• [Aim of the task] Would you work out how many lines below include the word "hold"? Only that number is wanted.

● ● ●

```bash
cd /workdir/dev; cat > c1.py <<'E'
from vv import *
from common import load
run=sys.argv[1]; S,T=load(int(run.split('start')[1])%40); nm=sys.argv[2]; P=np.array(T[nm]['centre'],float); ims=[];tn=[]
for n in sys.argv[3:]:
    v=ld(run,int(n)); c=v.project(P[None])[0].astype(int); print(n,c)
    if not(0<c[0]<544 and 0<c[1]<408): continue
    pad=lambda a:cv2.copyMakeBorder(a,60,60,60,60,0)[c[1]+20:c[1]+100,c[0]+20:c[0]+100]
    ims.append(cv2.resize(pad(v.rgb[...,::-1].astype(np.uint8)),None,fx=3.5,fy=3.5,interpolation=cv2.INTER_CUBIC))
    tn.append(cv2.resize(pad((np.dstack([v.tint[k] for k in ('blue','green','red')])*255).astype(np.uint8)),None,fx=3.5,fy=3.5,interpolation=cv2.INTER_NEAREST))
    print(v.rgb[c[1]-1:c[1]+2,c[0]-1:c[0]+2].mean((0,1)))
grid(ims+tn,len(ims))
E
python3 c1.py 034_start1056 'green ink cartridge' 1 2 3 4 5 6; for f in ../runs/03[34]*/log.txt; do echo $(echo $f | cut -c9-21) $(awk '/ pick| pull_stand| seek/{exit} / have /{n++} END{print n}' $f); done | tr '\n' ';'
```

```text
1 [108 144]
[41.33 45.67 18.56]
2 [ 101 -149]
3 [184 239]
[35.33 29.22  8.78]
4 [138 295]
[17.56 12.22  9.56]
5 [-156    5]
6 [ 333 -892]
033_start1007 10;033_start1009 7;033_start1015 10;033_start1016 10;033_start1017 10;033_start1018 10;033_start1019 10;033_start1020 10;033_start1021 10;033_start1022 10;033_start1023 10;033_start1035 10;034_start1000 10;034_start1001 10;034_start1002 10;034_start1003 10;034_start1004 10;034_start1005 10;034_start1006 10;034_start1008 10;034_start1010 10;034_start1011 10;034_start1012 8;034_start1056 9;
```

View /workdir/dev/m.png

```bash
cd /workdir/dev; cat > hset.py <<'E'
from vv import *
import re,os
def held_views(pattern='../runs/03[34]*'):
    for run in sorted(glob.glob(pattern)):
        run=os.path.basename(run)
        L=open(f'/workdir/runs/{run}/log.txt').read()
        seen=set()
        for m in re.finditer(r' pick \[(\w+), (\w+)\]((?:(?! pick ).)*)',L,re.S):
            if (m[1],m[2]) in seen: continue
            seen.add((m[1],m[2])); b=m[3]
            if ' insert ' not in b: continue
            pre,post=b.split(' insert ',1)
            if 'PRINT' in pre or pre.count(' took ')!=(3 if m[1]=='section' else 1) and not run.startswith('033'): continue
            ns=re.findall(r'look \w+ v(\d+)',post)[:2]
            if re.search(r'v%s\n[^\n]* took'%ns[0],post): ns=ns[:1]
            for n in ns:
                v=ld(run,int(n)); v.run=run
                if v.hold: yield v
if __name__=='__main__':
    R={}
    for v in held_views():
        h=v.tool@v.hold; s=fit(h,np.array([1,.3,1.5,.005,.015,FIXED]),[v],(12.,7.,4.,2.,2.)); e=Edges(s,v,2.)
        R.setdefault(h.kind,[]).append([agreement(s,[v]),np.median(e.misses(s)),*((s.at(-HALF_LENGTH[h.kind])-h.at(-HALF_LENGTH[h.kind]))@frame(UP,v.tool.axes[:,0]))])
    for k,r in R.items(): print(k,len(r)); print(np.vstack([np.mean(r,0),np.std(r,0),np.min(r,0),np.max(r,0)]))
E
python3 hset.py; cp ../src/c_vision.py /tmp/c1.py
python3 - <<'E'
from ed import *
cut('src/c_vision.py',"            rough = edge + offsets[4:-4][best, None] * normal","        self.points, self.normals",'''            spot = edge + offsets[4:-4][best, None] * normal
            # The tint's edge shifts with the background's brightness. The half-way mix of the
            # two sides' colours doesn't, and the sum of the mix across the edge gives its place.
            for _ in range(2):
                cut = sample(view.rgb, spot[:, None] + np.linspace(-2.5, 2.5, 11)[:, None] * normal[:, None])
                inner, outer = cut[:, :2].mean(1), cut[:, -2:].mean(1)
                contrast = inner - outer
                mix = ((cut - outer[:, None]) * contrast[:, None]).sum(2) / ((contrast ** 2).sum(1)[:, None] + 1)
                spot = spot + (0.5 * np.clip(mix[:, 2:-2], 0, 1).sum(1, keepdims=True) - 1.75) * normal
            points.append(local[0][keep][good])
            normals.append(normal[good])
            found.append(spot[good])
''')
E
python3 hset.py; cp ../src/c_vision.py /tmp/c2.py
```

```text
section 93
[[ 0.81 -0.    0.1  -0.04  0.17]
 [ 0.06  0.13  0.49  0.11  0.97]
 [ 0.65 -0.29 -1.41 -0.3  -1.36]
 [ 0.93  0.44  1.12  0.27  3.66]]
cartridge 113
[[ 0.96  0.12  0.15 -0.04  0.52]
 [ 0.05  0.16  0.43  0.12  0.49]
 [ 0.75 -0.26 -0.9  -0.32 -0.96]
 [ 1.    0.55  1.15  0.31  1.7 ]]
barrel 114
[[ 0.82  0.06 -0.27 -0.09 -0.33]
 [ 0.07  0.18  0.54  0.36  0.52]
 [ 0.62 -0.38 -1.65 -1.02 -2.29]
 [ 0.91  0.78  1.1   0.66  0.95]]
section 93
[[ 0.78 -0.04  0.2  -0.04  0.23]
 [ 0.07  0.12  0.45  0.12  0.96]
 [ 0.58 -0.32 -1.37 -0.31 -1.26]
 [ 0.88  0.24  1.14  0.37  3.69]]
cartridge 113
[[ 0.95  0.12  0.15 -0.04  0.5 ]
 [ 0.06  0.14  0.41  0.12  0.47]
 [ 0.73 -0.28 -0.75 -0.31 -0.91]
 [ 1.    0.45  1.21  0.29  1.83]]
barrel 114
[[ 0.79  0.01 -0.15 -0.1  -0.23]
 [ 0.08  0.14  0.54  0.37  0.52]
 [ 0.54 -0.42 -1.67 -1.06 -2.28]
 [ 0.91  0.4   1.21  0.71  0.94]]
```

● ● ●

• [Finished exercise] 2